Судья пренебрежительно махнул рукой:
— Я собираюсь удалить присяжную под номером два и направить туда замену.
— Возражаю, ваша честь, — продолжал настаивать Хоффман. — Этот разговор произошел вчера вечером. К данному моменту Филан уже могла «отравить» им всех присяжных. Ее дочь сказала ей, что у моей подзащитной имелось оружие.
— Я согласна с вашим решением, ваша честь, — заявила Юки. — Чем скорее вы отделите Филан от остальных присяжных, тем лучше. Замена у нас есть.

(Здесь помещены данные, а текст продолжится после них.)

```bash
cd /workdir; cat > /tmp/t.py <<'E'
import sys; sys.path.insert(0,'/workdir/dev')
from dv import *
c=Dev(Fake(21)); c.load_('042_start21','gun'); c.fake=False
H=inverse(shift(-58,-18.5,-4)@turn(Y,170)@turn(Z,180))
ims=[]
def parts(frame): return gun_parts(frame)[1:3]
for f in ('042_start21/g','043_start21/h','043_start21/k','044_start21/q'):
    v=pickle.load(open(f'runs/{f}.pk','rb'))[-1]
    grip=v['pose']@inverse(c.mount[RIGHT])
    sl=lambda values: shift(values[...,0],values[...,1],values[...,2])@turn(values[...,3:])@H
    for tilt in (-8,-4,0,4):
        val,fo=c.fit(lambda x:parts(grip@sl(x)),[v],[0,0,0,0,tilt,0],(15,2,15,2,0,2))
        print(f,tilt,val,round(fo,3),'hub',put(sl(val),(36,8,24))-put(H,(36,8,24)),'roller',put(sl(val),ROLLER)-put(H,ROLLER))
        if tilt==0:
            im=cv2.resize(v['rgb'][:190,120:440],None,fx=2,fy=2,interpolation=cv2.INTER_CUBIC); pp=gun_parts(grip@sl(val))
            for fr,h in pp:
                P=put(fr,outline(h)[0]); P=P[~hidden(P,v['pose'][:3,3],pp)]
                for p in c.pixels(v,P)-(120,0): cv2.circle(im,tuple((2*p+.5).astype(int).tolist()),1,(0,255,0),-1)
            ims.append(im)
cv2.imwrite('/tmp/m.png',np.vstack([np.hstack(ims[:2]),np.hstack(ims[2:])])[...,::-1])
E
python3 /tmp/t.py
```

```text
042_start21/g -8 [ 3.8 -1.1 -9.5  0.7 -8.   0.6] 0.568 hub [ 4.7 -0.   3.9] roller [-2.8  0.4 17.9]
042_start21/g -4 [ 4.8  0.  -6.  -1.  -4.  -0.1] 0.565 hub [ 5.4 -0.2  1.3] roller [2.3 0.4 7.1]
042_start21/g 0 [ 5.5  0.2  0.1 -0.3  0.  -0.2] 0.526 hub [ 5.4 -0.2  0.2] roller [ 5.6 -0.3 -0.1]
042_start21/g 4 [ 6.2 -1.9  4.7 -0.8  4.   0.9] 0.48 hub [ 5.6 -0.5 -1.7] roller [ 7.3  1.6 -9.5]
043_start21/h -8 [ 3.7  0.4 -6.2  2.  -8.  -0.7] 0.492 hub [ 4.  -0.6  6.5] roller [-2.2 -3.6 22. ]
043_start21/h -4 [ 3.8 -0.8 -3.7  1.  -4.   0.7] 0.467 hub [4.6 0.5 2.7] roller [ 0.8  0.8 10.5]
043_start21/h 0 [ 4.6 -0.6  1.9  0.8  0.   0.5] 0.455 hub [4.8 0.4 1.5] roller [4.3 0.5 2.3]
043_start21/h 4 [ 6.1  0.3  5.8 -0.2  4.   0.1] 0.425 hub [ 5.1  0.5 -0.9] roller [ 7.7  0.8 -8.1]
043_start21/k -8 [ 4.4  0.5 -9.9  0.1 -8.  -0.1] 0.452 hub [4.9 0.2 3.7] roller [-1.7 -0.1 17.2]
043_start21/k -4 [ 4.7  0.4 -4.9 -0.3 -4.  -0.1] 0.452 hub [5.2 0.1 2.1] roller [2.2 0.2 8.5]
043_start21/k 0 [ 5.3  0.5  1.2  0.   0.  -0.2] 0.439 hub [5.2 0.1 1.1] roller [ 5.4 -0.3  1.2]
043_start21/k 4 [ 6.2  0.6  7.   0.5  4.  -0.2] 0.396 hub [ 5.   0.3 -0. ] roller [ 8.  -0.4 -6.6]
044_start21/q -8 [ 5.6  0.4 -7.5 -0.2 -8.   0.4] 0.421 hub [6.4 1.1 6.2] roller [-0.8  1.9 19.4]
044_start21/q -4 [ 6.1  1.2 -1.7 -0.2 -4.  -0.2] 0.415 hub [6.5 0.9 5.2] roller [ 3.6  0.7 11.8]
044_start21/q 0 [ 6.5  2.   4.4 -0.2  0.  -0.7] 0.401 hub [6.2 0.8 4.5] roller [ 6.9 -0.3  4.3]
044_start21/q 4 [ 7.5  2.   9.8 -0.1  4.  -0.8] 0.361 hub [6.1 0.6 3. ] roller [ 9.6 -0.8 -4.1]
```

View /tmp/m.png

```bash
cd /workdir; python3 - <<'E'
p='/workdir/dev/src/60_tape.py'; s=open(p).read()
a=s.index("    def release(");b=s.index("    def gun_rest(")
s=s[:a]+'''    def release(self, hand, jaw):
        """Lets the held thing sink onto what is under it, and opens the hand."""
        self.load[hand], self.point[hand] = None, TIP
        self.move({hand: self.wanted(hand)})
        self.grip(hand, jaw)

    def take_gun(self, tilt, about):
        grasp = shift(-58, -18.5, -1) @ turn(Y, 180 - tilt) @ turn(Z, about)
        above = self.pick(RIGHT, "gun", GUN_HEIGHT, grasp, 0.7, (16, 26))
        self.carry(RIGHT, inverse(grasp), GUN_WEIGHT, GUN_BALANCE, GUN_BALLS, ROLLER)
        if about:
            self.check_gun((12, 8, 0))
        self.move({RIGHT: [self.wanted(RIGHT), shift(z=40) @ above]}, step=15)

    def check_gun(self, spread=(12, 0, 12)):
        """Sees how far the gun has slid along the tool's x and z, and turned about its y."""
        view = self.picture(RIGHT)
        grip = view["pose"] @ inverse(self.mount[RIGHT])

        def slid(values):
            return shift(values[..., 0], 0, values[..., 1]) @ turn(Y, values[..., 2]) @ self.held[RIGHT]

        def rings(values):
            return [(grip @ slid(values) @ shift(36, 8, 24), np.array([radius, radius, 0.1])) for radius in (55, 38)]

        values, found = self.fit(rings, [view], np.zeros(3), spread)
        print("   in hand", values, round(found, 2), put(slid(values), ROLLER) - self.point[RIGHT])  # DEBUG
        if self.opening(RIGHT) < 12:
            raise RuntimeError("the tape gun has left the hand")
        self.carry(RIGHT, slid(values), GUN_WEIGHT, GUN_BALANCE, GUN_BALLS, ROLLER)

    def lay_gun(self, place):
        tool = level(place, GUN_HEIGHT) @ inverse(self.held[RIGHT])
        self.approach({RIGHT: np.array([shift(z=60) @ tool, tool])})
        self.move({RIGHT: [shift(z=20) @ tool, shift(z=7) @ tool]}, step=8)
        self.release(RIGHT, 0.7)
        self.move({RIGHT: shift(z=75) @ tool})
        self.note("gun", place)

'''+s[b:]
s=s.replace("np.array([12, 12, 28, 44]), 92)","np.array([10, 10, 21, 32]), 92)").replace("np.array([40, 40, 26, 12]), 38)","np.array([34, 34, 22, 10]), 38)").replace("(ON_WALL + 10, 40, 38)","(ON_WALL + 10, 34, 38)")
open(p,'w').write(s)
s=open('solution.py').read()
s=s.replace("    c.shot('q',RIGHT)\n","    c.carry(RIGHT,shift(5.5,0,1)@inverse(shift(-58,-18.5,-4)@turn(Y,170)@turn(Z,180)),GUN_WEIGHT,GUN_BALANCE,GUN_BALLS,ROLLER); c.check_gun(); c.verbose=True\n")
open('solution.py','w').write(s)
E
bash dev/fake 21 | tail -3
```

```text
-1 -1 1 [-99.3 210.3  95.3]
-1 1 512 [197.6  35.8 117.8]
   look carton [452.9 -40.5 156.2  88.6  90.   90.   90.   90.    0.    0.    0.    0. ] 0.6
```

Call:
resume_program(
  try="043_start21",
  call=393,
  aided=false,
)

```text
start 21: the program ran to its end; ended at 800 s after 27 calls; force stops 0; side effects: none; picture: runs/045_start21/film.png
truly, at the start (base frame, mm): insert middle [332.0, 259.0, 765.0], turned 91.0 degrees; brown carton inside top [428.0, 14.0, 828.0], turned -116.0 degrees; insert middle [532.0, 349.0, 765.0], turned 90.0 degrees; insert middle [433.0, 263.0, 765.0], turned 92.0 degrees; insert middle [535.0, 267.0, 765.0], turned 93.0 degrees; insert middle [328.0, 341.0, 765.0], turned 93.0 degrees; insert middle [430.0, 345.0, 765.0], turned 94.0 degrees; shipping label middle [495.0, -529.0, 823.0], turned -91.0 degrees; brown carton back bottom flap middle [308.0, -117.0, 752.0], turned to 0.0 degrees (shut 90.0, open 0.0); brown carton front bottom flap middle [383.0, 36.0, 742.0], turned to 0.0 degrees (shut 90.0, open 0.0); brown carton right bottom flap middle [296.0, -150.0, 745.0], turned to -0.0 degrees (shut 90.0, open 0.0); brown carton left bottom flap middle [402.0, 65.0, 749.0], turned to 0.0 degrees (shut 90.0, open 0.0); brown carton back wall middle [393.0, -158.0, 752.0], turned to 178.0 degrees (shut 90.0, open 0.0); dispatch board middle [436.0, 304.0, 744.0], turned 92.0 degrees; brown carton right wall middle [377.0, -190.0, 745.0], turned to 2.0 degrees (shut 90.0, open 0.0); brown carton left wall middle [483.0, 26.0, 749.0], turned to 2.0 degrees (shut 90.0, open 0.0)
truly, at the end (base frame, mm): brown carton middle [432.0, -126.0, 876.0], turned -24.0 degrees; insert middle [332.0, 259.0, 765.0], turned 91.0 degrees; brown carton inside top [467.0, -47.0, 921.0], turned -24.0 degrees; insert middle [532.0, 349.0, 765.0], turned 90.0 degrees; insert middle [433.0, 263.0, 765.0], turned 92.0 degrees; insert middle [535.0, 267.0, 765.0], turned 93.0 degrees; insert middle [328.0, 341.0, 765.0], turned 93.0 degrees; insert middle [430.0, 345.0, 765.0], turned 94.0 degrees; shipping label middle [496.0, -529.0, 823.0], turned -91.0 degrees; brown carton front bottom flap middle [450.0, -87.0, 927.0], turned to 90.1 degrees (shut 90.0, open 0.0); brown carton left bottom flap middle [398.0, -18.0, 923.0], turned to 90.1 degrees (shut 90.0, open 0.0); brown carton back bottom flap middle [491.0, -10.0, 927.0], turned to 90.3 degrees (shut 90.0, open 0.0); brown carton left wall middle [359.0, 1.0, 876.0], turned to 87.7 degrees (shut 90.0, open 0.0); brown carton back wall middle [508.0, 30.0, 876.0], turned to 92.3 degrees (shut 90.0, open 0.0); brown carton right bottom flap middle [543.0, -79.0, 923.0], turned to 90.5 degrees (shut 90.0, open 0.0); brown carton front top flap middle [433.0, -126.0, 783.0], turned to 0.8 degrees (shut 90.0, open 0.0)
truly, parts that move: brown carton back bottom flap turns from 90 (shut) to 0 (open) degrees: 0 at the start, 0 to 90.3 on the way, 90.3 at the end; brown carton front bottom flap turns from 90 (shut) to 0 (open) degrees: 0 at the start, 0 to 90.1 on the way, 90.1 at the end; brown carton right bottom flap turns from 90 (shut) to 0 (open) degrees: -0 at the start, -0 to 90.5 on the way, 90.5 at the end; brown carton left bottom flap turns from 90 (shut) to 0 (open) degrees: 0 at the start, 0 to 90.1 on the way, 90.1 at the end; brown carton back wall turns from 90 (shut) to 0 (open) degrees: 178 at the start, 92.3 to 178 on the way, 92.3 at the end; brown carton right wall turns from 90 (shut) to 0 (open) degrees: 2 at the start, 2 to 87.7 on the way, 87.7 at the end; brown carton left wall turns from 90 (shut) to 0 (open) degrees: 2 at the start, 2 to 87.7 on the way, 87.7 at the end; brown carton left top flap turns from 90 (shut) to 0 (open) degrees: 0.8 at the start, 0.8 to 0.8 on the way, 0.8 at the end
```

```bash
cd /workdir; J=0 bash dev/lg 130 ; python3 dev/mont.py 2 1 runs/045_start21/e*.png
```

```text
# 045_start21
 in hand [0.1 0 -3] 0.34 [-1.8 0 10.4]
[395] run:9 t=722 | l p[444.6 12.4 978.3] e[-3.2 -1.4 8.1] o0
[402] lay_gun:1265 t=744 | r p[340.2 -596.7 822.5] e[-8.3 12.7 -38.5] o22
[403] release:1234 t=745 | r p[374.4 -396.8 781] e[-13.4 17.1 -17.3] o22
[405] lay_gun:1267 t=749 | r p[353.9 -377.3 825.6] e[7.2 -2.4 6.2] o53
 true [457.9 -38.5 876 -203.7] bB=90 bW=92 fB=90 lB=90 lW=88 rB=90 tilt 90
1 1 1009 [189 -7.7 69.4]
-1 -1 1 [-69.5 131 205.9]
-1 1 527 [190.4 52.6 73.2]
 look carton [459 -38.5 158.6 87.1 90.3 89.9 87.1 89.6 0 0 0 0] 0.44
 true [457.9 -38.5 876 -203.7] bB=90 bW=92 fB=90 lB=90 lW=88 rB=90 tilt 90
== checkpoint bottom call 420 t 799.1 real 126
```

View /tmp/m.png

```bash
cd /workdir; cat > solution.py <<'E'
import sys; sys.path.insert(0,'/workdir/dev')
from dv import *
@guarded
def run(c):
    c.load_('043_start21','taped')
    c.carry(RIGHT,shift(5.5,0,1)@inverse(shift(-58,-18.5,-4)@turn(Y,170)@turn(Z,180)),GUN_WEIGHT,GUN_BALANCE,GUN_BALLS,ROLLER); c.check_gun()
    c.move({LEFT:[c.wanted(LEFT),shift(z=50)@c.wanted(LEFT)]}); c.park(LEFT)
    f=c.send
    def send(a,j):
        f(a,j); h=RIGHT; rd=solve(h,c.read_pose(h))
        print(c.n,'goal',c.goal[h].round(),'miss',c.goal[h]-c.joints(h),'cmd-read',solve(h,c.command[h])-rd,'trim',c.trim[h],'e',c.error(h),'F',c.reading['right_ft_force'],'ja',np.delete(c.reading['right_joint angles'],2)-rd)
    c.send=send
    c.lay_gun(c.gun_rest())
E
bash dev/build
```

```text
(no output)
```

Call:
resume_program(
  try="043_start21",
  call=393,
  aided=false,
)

— Принято к сведению. Хорошо, — заключил Даффи. — Давайте будем двигаться дальше.
Глава 42
Хоффман и Юки вышли из кабинета судьи и двинулись по выкрашенному в бледно-желтый цвет коридору к залу суда. Юки приходилось идти в два раза быстрее, чтобы не отставать от адвоката противной стороны.
Хоффман пригладил волосы и сказал:
— Присяжные будут крайне раздражены, услышав новости.
Юки взглянула на него. Уж не считает ли он ее глупой или совсем зеленым новичком, а то и тем и другим, вместе взятым.